Universal meaning and understanding
How - Universal meaning and understanding
When meaning is expressed, it is almost always done within a certain context. When we do not provide sufficient context there is a chance that a meaning is not properly understood. From life experience, we know that when we assume the context is clear, whereas in fact it is not, something can go wrong.
The same is true for words that can have several meanings. For instance, when you just see the word 'bit' without further contextual information, you cannot know whether bit is placed in the context of 'a little bit', 'to bite', 'the horse's mouth', the information bit of a computer's memory and so on.
Once sufficient context is provided, you can understand what is truly meant.
For translations, it is very relevant to understand context. Translation tools can guess context, but if they don't know for certain, they will not provide correct translations.
The same is true for datamodels. Datamodels tend to describe the data that is presented, but when you see a data field 'name', is it clear what is meant?
Fundamentally, 1LANGUAGE facilitates words to be expressed with minimalised but sufficient context, so meaning can become efficiently clear. 1LANGUAGE breaks down meaning to its smallest possible level. Within nature, the smallest possible quantity is referred to as a quantum. In line with this, 1LANGUAGE applies 'quantum semantics' to define meaning. Together, the quantum semantic building blocks can be combined to make a 'composite expression'. As the composite expression contains contextual 'blocks of meaning', it can be interpreted, understood and processed from its relevant contexts.
This may sound all very abstract, so let's show an example for the concept 'name'.
1LANGUAGE first defines meaning, by establishing the context “to what question does the expression respond (in this case for the concept 'name')”.
1LANGUAGE distinguishes for instance the interrogatives 'who', 'what', 'how', 'where and when', 'how much or how many' and 'why'.
For the concept 'name', let's assume in this case, we want to respond to the question 'who?' or 'who is it?').
After establishing the interrogative context, 1LANGUAGE defines further context of 'name', as name can be applied differently in contexts of people, organisations or animals for instance. In the case of people, 'name' can be a first name, last name, middle name, alias, artist name, full formal legal name and so on. For an organisation, 'name' can be a legal entity name, a brand name, etc.
It is here, where we can define further contexts such as 'name in the context of people' and in the context of 'first name' to a more exact meaning.
When we bring these contexts together, we literally would get:
“In the context of responding to the question who, name, in the context of a person's first name.”
This provides for more available context to interpret and translate 'name' into its intended meaning, for instance into other languages or into other software applications.
1LANGUAGE provides an open dictionary with terms and expressions, including translations that everyone can use. Every term or expression has a unique index number, the USEN (Uniform Entity and Transaction Protocol Semantic Extension Number).
Rather than providing a term or expression, you can also communicate with a USEN.
Below is an example of how it works.
Suppose we have the following terms with their USEN numbers and translations.

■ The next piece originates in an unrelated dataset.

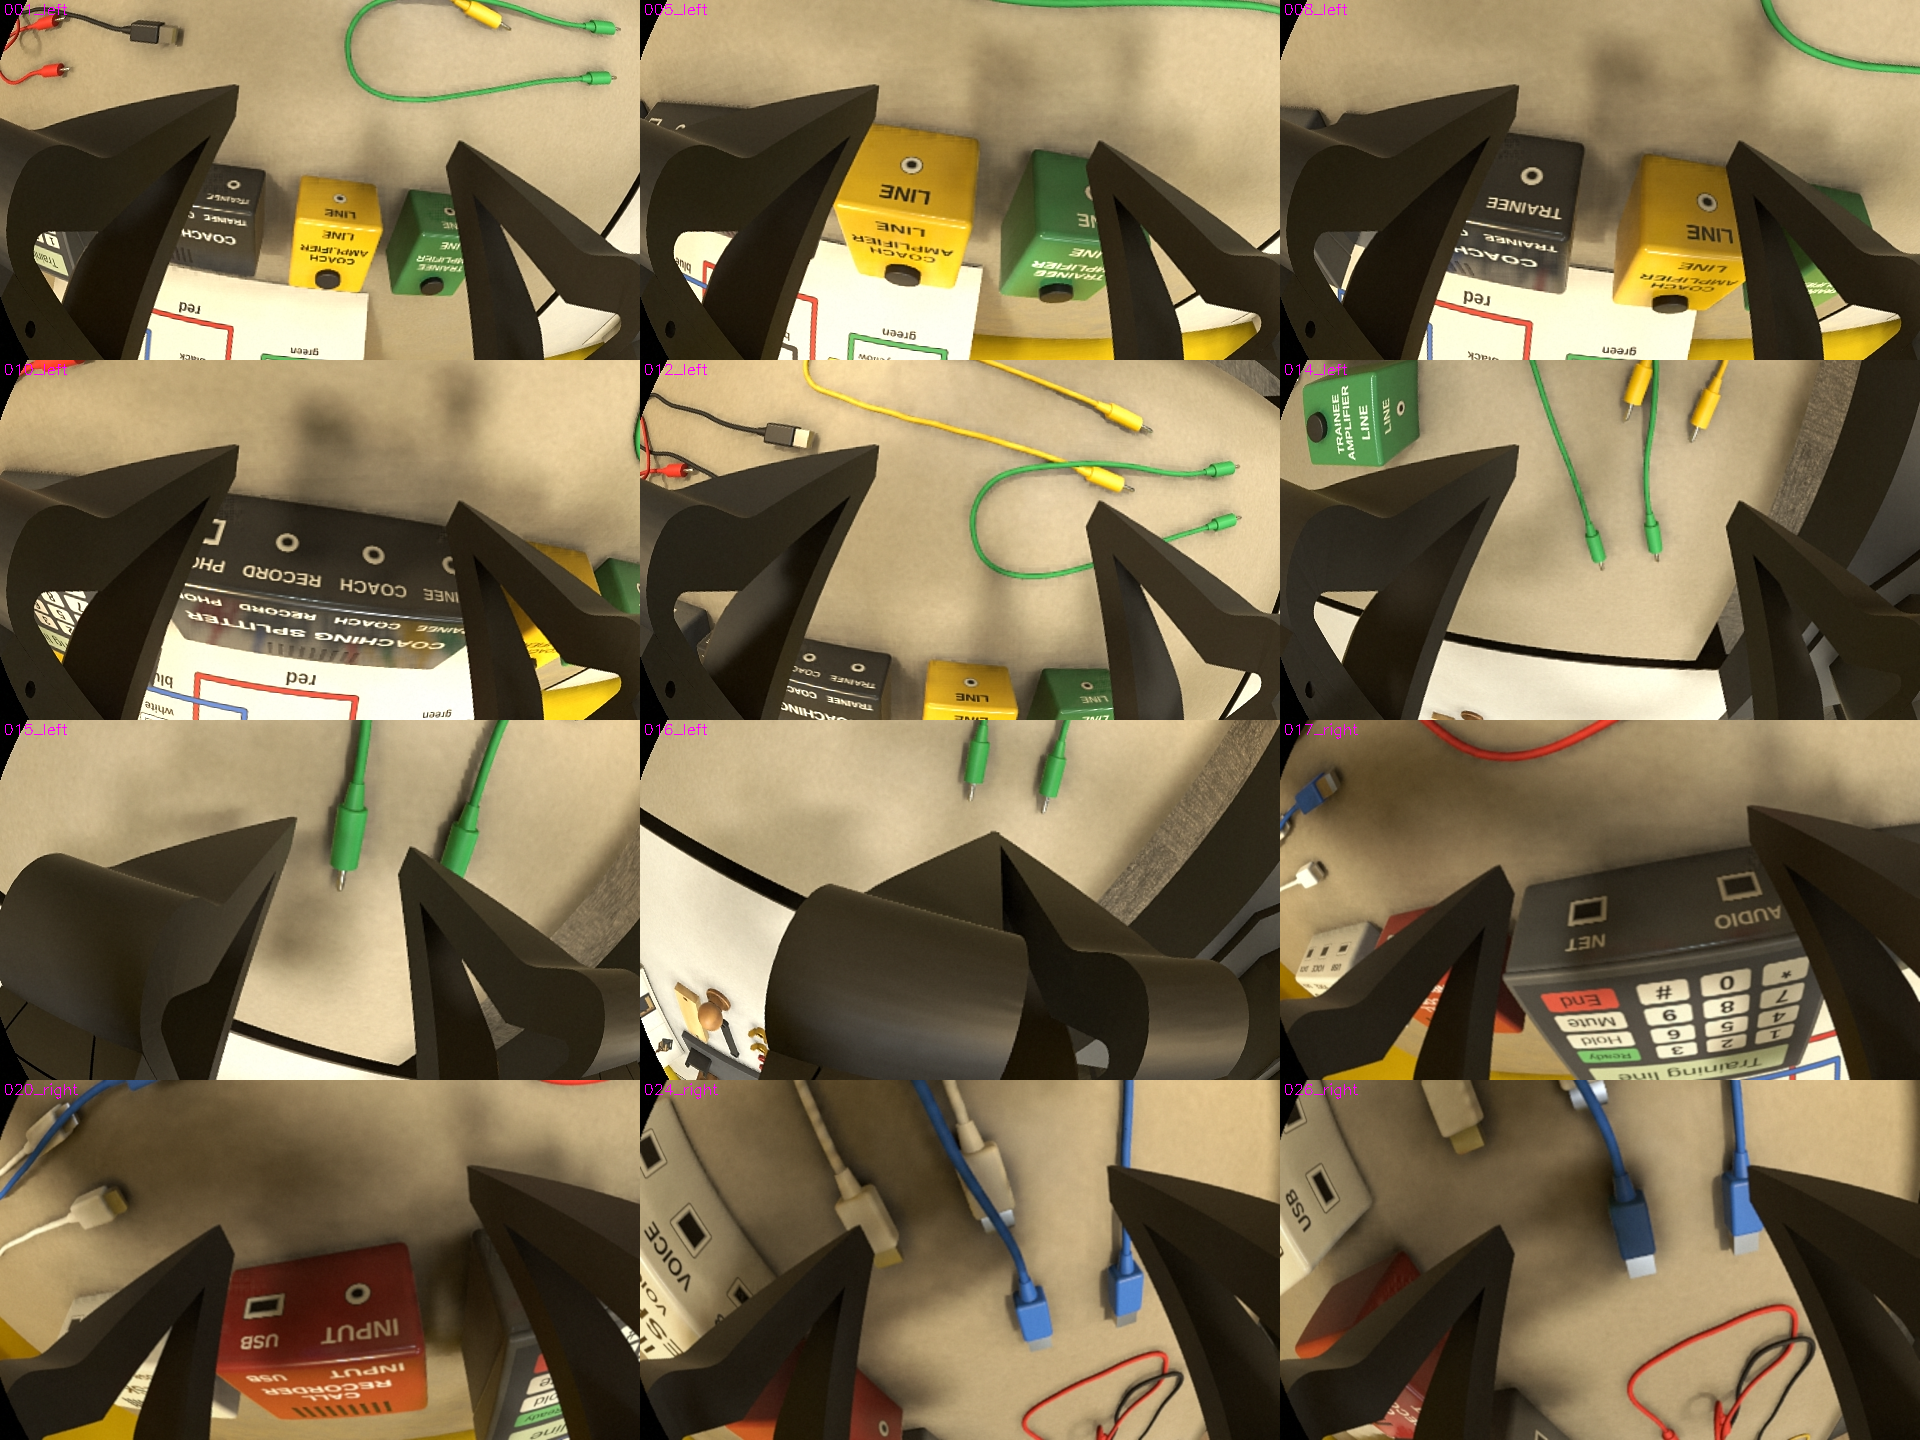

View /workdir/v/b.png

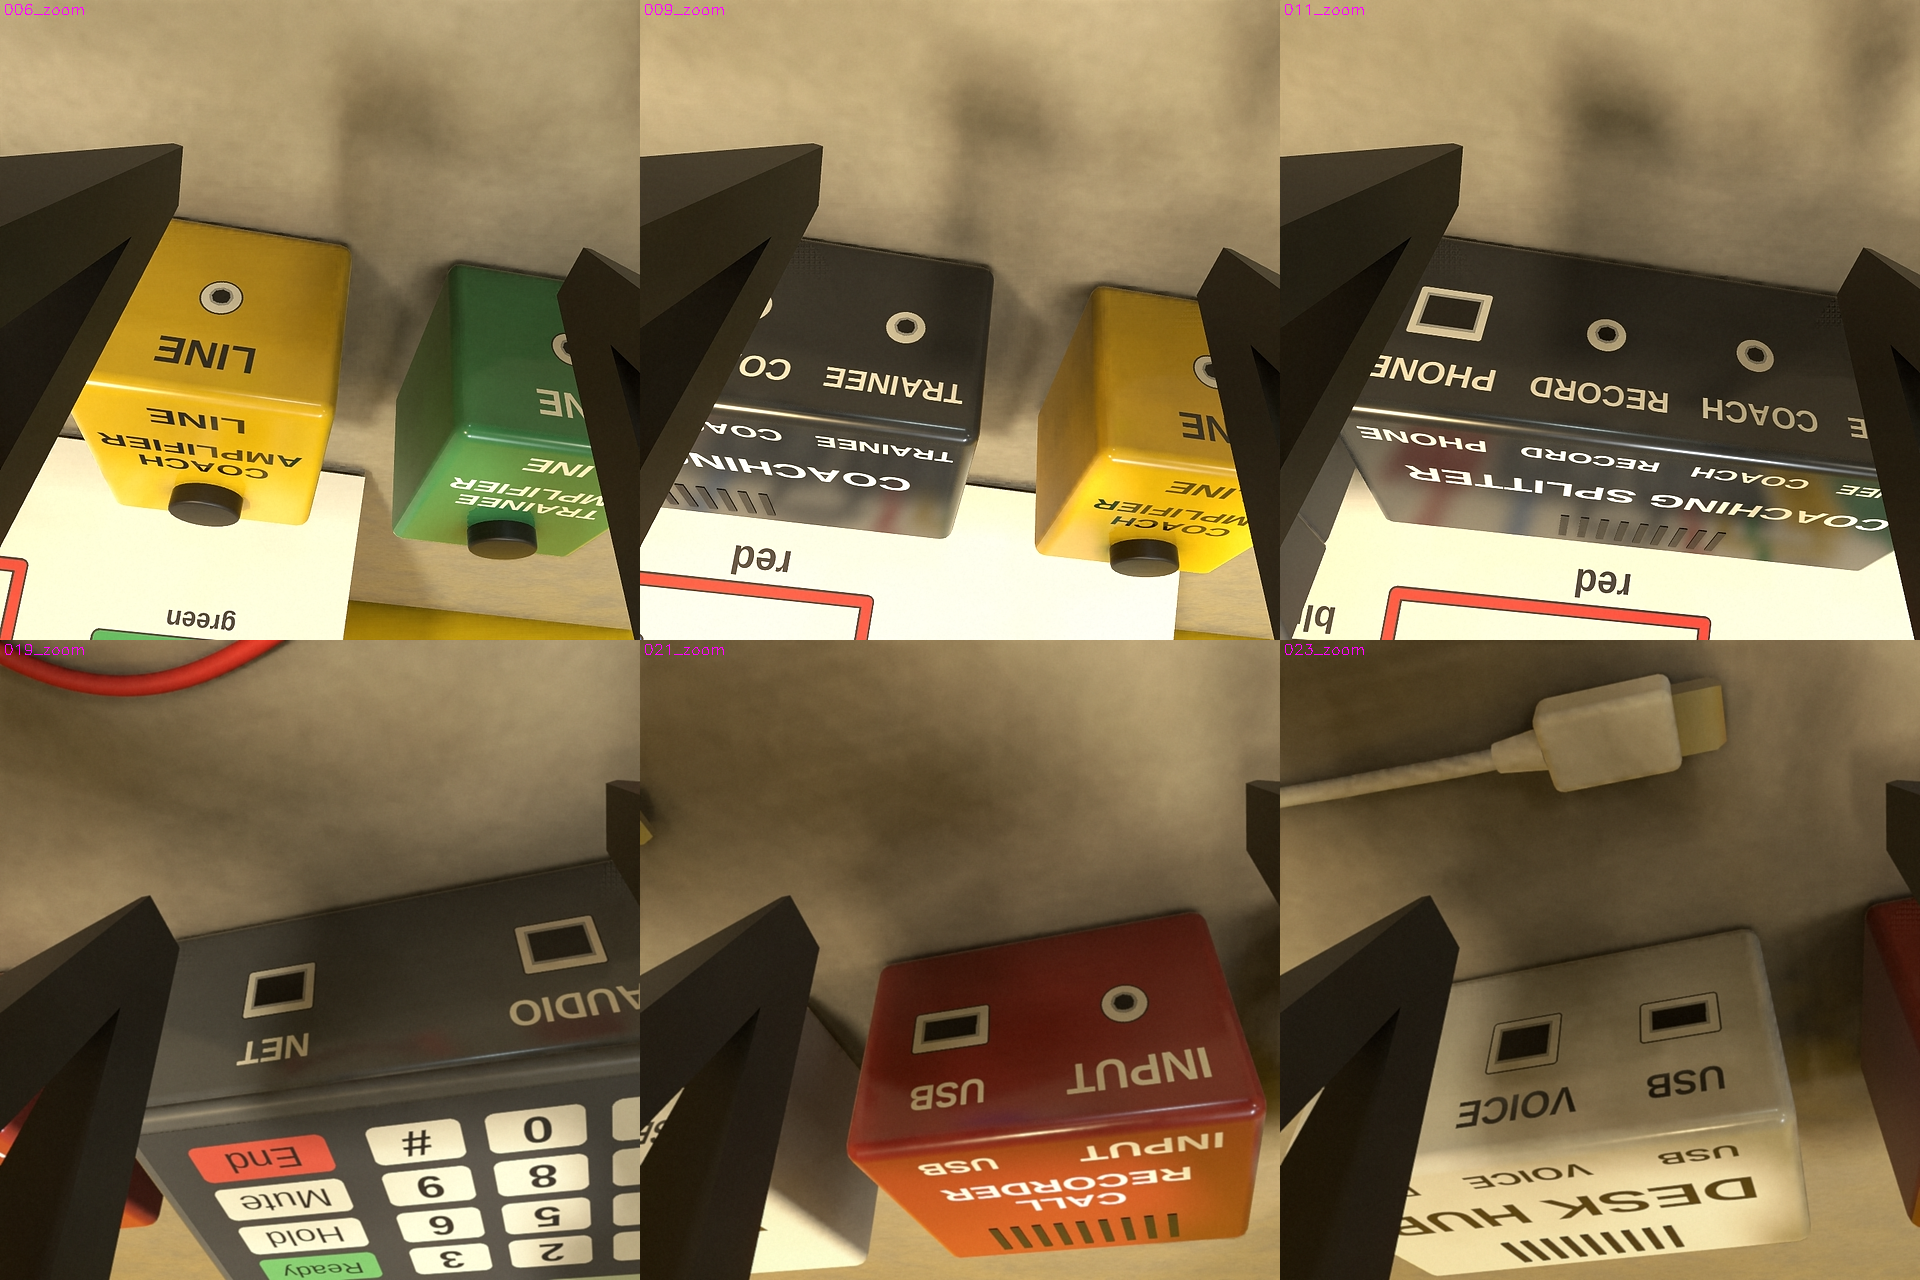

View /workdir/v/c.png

|Language||USEN: 11||USEN: Q1||USEN: Q1_1||USEN: Q1_1_1|
|English||who||name||person's name||first name|
|Spanish||quien||nombre||nombre de persona||primer nombre|
|Arabic||من الذى||اسم||اسم الشخص||الاسم الاول|
|Hindi||कौन||नाम||व्यक्ति का नाम||प्रथम नाम|
Using the underscore to express 'in the context of', we would be able to represent:
“In the context of responding to the question who, name, in the context of a person's first name” with the following formula:
Suppose I1_Q1_1_1 becomes the name of a datafield of an entity (someone or something that is identifiable), representing this concept of first name, then:
- I could ask 谁 (who - in Chinese) to the entity, which would be represented as 'I1'. Querying the data fields of the entity, the datafield 'I1_Q1_1_1' would be returned as a datafield containing 'I1'. In Chinese, I would be answered 名字 ('a person's first name') in response to my Chinese question 谁 (who)?.
- Likewise, I can ask название (name – in Russian) or प्रथम नाम (first name – in Hindi) and be responded 'first name' (with its data) in the respective language.
- I can get an answer in any language, no matter in what language I originally used to define 'first name' in the first place.
The above is a simplification of how quantum semantics, hyperstructured data and translations work with 1 LANGUAGE. While communication with USENs isn't very different from what is presented above, 1LANGUAGE can facilitate considerably more contextual structure than in this example. Moreover, the above doesn't go into details on how 1LANGUAGE is resolving synonyms, language ambiguities, how consensus on definitions is managed and many more features and functionalities.
The bottom line here is that the hyperstructuring of information, with the quantum semantics of 1LANGUAGE, can facilitate universal meaning and understanding, across languages, between man and machine and human and artificial intelligence.